The Threads in Use metrics are mapped by the ResourceMetricMap.properties file in the config folder of the Enterprise Manager
threads.used.path.2=WebLogic|JMX Aggregate|Thread Pool:Waiting Request Count
As per documentation, the JMX Aggregate metrics are generated by an extension that would have been present in the Enterprise Manager - .\ext\PPWebLogicExtensionPlugins.jar
https://docops.ca.com/ca-apm/10-2/en/implementing-agents/java-agent/java-agent-extensions/oracle-weblogic-server/installing-and-configuring-the-oracle-weblogic-server-extension/install-apm-for-oracle-weblogic-server/
this was part of the PowerPack for Weblogic which does not exist as a separate entity nowadays.

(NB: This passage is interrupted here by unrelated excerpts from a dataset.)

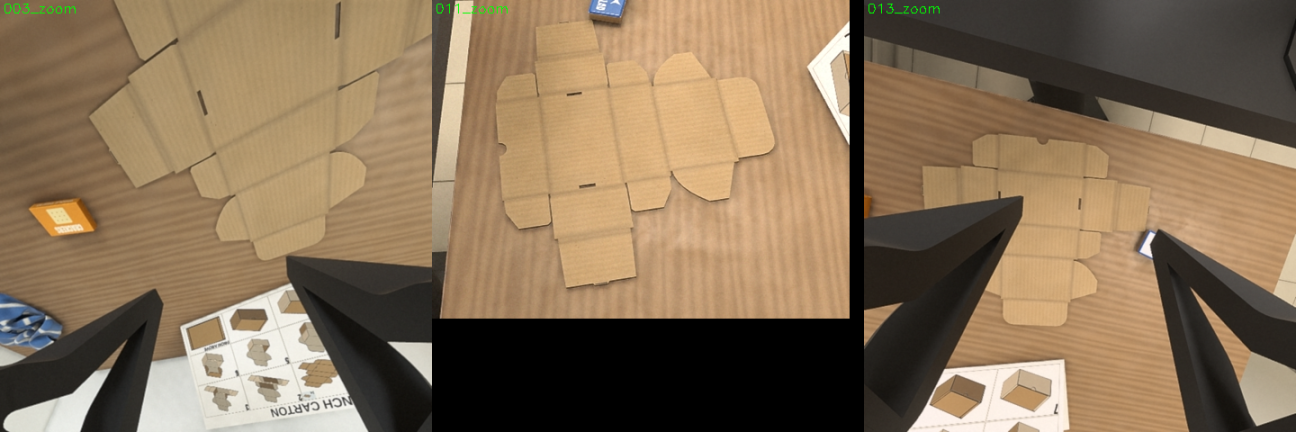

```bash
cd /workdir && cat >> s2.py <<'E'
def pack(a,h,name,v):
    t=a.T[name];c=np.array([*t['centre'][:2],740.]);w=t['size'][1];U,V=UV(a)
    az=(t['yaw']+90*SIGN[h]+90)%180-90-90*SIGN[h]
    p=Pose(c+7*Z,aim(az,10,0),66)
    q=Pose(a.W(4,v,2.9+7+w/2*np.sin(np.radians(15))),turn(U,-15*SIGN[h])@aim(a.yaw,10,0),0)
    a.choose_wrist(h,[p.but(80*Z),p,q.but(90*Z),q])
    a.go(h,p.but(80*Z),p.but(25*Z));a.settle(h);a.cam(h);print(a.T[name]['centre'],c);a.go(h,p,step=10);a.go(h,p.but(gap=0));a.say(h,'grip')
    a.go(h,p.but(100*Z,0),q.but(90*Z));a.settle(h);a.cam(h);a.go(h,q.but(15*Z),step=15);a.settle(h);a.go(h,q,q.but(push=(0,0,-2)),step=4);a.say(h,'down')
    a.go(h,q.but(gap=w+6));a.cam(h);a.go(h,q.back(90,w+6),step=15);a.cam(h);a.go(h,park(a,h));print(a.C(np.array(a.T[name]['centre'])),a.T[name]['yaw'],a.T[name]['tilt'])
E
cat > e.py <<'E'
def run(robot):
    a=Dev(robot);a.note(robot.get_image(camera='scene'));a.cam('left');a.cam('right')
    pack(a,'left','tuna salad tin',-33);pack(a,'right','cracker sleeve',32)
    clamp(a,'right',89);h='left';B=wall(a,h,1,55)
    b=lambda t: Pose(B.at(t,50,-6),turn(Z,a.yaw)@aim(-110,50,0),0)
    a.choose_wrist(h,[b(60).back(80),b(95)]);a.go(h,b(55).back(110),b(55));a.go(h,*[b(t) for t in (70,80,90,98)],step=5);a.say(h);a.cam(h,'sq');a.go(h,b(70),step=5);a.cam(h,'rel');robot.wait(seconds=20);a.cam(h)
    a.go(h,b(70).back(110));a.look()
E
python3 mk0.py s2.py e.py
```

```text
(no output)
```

If you can find any other metric already reporting that could be relevant for you, you can update the ResourceMetricMap.properties file with reference to that file - most probably this would want to be sourced from JMX data, as the existing configuration indicates
This is just to point you hopefully towards the right direction, the only other thing I can say from our side is that we should review if there is any alternative default metric that could work.
Somewhat related, you can do thread tracing by using weblogic-full.pbl or if you have a typical pbl to uncomment ThreadTracing in toggles-typical.pbd by removing the #
# TurnOn: ThreadTracing
But ThreadTracing is the sort of thing that can cause performance and functionality issues in the app (which is why it goes in full instrumentation instead of typical) so it should be tested to see that it does not cause issues and also to review if it gives you something you really would need to have.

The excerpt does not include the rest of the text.